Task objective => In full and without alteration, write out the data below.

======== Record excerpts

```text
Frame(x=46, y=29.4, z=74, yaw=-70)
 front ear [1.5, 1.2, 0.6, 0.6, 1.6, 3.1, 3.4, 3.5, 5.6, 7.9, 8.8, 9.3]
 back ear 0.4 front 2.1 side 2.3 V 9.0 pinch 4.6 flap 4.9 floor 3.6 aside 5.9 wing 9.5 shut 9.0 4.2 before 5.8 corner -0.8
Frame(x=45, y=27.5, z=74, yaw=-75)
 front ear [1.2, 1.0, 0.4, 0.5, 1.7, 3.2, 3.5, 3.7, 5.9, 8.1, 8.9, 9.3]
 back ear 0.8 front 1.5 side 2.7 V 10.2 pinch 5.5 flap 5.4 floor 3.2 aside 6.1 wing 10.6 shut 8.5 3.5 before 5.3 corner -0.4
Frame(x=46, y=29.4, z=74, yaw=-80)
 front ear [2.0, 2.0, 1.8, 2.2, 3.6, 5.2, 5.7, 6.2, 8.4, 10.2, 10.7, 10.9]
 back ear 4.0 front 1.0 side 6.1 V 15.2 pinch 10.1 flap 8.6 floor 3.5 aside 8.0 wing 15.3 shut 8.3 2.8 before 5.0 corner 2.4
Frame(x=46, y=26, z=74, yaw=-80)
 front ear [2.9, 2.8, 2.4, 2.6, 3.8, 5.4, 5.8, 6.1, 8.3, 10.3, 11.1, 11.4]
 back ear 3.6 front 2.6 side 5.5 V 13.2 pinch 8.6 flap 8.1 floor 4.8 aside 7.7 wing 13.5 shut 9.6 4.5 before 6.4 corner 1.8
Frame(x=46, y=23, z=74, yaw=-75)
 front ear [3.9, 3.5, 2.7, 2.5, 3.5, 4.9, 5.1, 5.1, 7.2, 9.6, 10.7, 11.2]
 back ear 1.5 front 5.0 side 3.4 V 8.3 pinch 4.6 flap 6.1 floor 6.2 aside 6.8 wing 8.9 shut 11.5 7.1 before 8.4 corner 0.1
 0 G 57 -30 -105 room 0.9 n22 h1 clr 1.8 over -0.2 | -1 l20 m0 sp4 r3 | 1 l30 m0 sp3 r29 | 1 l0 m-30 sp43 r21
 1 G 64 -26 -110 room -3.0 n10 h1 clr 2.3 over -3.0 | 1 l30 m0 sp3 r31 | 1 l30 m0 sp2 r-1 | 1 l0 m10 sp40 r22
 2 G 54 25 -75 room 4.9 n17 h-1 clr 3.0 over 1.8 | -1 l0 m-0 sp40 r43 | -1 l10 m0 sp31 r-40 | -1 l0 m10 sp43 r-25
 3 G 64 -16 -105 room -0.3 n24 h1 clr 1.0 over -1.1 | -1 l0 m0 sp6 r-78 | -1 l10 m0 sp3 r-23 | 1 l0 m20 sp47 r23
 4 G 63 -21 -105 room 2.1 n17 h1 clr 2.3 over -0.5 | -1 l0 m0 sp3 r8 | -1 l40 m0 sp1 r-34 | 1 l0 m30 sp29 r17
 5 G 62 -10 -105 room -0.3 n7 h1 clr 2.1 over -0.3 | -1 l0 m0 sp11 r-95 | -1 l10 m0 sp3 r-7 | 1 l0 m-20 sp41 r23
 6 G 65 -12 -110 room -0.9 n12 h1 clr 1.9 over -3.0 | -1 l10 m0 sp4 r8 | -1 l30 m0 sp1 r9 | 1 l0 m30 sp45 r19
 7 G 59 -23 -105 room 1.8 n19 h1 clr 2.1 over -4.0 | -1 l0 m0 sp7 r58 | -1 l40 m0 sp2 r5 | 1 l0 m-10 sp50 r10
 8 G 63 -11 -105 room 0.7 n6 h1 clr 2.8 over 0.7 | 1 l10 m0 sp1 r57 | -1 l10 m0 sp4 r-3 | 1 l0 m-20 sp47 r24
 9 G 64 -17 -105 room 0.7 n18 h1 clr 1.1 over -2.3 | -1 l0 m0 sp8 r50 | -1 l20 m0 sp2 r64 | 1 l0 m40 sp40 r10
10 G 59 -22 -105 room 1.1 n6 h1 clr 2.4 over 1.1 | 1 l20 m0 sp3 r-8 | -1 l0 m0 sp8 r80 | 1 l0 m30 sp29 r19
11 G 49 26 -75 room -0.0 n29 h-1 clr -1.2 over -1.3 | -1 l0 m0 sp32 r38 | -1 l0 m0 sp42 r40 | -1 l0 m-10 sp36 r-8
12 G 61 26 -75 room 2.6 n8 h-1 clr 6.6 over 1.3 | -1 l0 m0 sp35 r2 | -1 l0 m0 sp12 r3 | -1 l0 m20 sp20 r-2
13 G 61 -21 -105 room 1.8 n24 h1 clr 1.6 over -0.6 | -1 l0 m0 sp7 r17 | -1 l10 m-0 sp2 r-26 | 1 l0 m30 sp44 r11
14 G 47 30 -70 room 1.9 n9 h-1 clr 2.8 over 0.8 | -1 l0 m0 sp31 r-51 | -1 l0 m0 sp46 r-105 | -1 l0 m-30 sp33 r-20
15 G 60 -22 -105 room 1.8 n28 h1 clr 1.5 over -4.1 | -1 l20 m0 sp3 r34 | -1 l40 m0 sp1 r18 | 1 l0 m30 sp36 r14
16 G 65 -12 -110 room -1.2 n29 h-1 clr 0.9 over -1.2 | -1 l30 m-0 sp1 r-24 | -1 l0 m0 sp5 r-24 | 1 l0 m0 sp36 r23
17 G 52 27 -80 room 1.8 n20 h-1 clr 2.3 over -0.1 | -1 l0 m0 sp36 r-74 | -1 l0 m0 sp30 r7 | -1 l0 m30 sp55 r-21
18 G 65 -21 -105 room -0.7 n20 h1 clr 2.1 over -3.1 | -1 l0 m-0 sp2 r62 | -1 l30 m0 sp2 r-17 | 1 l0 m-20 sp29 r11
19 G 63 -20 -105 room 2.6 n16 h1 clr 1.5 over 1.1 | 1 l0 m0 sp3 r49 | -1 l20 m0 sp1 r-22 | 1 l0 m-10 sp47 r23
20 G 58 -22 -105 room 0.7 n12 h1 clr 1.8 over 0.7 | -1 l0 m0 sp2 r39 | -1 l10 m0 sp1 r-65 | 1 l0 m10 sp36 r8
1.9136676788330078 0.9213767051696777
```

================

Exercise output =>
```text
Frame(x=46, y=29.4, z=74, yaw=-70)
 front ear [1.5, 1.2, 0.6, 0.6, 1.6, 3.1, 3.4, 3.5, 5.6, 7.9, 8.8, 9.3]
 back ear 0.4 front 2.1 side 2.3 V 9.0 pinch 4.6 flap 4.9 floor 3.6 aside 5.9 wing 9.5 shut 9.0 4.2 before 5.8 corner -0.8
Frame(x=45, y=27.5, z=74, yaw=-75)
 front ear [1.2, 1.0, 0.4, 0.5, 1.7, 3.2, 3.5, 3.7, 5.9, 8.1, 8.9, 9.3]
 back ear 0.8 front 1.5 side 2.7 V 10.2 pinch 5.5 flap 5.4 floor 3.2 aside 6.1 wing 10.6 shut 8.5 3.5 before 5.3 corner -0.4
Frame(x=46, y=29.4, z=74, yaw=-80)
 front ear [2.0, 2.0, 1.8, 2.2, 3.6, 5.2, 5.7, 6.2, 8.4, 10.2, 10.7, 10.9]
 back ear 4.0 front 1.0 side 6.1 V 15.2 pinch 10.1 flap 8.6 floor 3.5 aside 8.0 wing 15.3 shut 8.3 2.8 before 5.0 corner 2.4
Frame(x=46, y=26, z=74, yaw=-80)
 front ear [2.9, 2.8, 2.4, 2.6, 3.8, 5.4, 5.8, 6.1, 8.3, 10.3, 11.1, 11.4]
 back ear 3.6 front 2.6 side 5.5 V 13.2 pinch 8.6 flap 8.1 floor 4.8 aside 7.7 wing 13.5 shut 9.6 4.5 before 6.4 corner 1.8
Frame(x=46, y=23, z=74, yaw=-75)
 front ear [3.9, 3.5, 2.7, 2.5, 3.5, 4.9, 5.1, 5.1, 7.2, 9.6, 10.7, 11.2]
 back ear 1.5 front 5.0 side 3.4 V 8.3 pinch 4.6 flap 6.1 floor 6.2 aside 6.8 wing 8.9 shut 11.5 7.1 before 8.4 corner 0.1
 0 G 57 -30 -105 room 0.9 n22 h1 clr 1.8 over -0.2 | -1 l20 m0 sp4 r3 | 1 l30 m0 sp3 r29 | 1 l0 m-30 sp43 r21
 1 G 64 -26 -110 room -3.0 n10 h1 clr 2.3 over -3.0 | 1 l30 m0 sp3 r31 | 1 l30 m0 sp2 r-1 | 1 l0 m10 sp40 r22
 2 G 54 25 -75 room 4.9 n17 h-1 clr 3.0 over 1.8 | -1 l0 m-0 sp40 r43 | -1 l10 m0 sp31 r-40 | -1 l0 m10 sp43 r-25
 3 G 64 -16 -105 room -0.3 n24 h1 clr 1.0 over -1.1 | -1 l0 m0 sp6 r-78 | -1 l10 m0 sp3 r-23 | 1 l0 m20 sp47 r23
 4 G 63 -21 -105 room 2.1 n17 h1 clr 2.3 over -0.5 | -1 l0 m0 sp3 r8 | -1 l40 m0 sp1 r-34 | 1 l0 m30 sp29 r17
 5 G 62 -10 -105 room -0.3 n7 h1 clr 2.1 over -0.3 | -1 l0 m0 sp11 r-95 | -1 l10 m0 sp3 r-7 | 1 l0 m-20 sp41 r23
 6 G 65 -12 -110 room -0.9 n12 h1 clr 1.9 over -3.0 | -1 l10 m0 sp4 r8 | -1 l30 m0 sp1 r9 | 1 l0 m30 sp45 r19
 7 G 59 -23 -105 room 1.8 n19 h1 clr 2.1 over -4.0 | -1 l0 m0 sp7 r58 | -1 l40 m0 sp2 r5 | 1 l0 m-10 sp50 r10
 8 G 63 -11 -105 room 0.7 n6 h1 clr 2.8 over 0.7 | 1 l10 m0 sp1 r57 | -1 l10 m0 sp4 r-3 | 1 l0 m-20 sp47 r24
 9 G 64 -17 -105 room 0.7 n18 h1 clr 1.1 over -2.3 | -1 l0 m0 sp8 r50 | -1 l20 m0 sp2 r64 | 1 l0 m40 sp40 r10
10 G 59 -22 -105 room 1.1 n6 h1 clr 2.4 over 1.1 | 1 l20 m0 sp3 r-8 | -1 l0 m0 sp8 r80 | 1 l0 m30 sp29 r19
11 G 49 26 -75 room -0.0 n29 h-1 clr -1.2 over -1.3 | -1 l0 m0 sp32 r38 | -1 l0 m0 sp42 r40 | -1 l0 m-10 sp36 r-8
12 G 61 26 -75 room 2.6 n8 h-1 clr 6.6 over 1.3 | -1 l0 m0 sp35 r2 | -1 l0 m0 sp12 r3 | -1 l0 m20 sp20 r-2
13 G 61 -21 -105 room 1.8 n24 h1 clr 1.6 over -0.6 | -1 l0 m0 sp7 r17 | -1 l10 m-0 sp2 r-26 | 1 l0 m30 sp44 r11
14 G 47 30 -70 room 1.9 n9 h-1 clr 2.8 over 0.8 | -1 l0 m0 sp31 r-51 | -1 l0 m0 sp46 r-105 | -1 l0 m-30 sp33 r-20
15 G 60 -22 -105 room 1.8 n28 h1 clr 1.5 over -4.1 | -1 l20 m0 sp3 r34 | -1 l40 m0 sp1 r18 | 1 l0 m30 sp36 r14
16 G 65 -12 -110 room -1.2 n29 h-1 clr 0.9 over -1.2 | -1 l30 m-0 sp1 r-24 | -1 l0 m0 sp5 r-24 | 1 l0 m0 sp36 r23
17 G 52 27 -80 room 1.8 n20 h-1 clr 2.3 over -0.1 | -1 l0 m0 sp36 r-74 | -1 l0 m0 sp30 r7 | -1 l0 m30 sp55 r-21
18 G 65 -21 -105 room -0.7 n20 h1 clr 2.1 over -3.1 | -1 l0 m-0 sp2 r62 | -1 l30 m0 sp2 r-17 | 1 l0 m-20 sp29 r11
19 G 63 -20 -105 room 2.6 n16 h1 clr 1.5 over 1.1 | 1 l0 m0 sp3 r49 | -1 l20 m0 sp1 r-22 | 1 l0 m-10 sp47 r23
20 G 58 -22 -105 room 0.7 n12 h1 clr 1.8 over 0.7 | -1 l0 m0 sp2 r39 | -1 l10 m0 sp1 r-65 | 1 l0 m10 sp36 r8
1.9136676788330078 0.9213767051696777
```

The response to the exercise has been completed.